Seminář proběhne online. Abstrakt semináře je pouze v angličtině.
Recent studies of phenomena arising from the coupling between spin and heat currents as well as types of anomalous Hall effects (AHE) in various magnetic materials have triggered renewed interest in the anomalous Nernst effect (ANE) as one of the topologically nontrivial phenomena and for its potential application to thermoelectric devices. The ferrimagnetic chalcogenide spinel series CuCr2X4 (X = S, Se, Te) is one of the good candidate for this kind of phenomena, exhibiting long-range magnetic ordering below TC ~ 380, 430 and 325 K for X = S, Se, and Te, respectively, with the saturated magnetic moment at low temperature around 5 μB. It was found that the behavior of AHE and ANE in CuCr2Se4 corresponds to the intrinsic mechanism explained by Karplus-Luttinger theory and its modern generalization based on the Berry-phase method.

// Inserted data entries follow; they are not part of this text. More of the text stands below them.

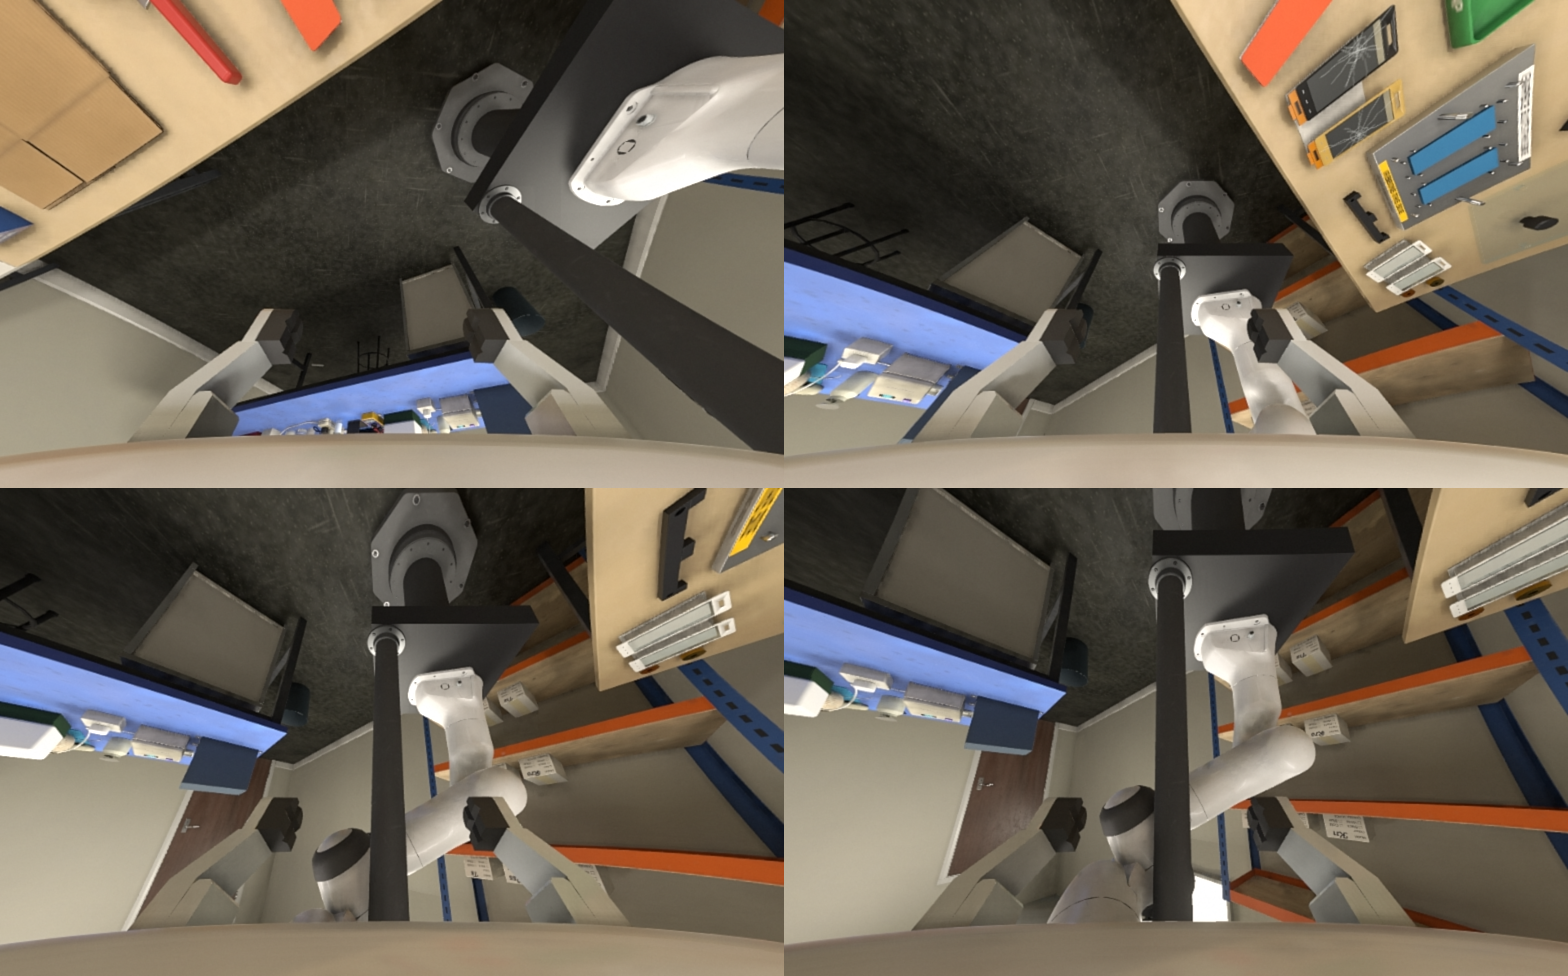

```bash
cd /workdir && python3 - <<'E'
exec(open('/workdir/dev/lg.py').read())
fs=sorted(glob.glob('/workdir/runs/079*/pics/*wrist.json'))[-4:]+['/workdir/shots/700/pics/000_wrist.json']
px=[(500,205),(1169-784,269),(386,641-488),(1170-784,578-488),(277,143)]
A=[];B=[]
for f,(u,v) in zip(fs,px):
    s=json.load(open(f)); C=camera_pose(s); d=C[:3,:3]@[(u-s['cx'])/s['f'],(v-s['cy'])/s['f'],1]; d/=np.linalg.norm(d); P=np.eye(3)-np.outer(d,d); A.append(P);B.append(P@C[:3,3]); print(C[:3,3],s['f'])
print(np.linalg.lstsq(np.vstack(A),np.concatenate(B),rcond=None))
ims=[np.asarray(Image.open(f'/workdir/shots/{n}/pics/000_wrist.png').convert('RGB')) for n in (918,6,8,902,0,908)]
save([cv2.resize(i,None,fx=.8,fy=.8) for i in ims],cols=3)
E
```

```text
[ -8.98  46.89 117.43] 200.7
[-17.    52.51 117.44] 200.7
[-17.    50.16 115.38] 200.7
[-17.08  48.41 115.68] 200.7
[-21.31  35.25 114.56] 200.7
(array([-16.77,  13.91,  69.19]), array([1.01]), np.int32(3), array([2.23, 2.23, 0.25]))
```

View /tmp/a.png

In this presentation, we focus on the comparison of the experimentally determined AHE and ANE of CuCr2X4 with the calculated properties obtained using the Berry's phase approach. First, the basic concept of Berry's phase and its link to electronic structure calculations are presented. By analysing the topological equation of transverse conductivity, we discuss that broken time-reversal symmetry and spin-orbit coupling play an important role in AHE and ANE. Finally, we discuss the overall trends of ANE that are successfully reproduced by Berry-phase calculations for CuCr2X4. The ANE is negative at room temperature for all phases and the highest absolute value ~ 1.5 μV/K is observed for X = Te and Se around room temperature, whereas ANE for X = S is much smaller. A sign change of ANE to positive is observed at 285 K for X = S and at 65 K for X = Se.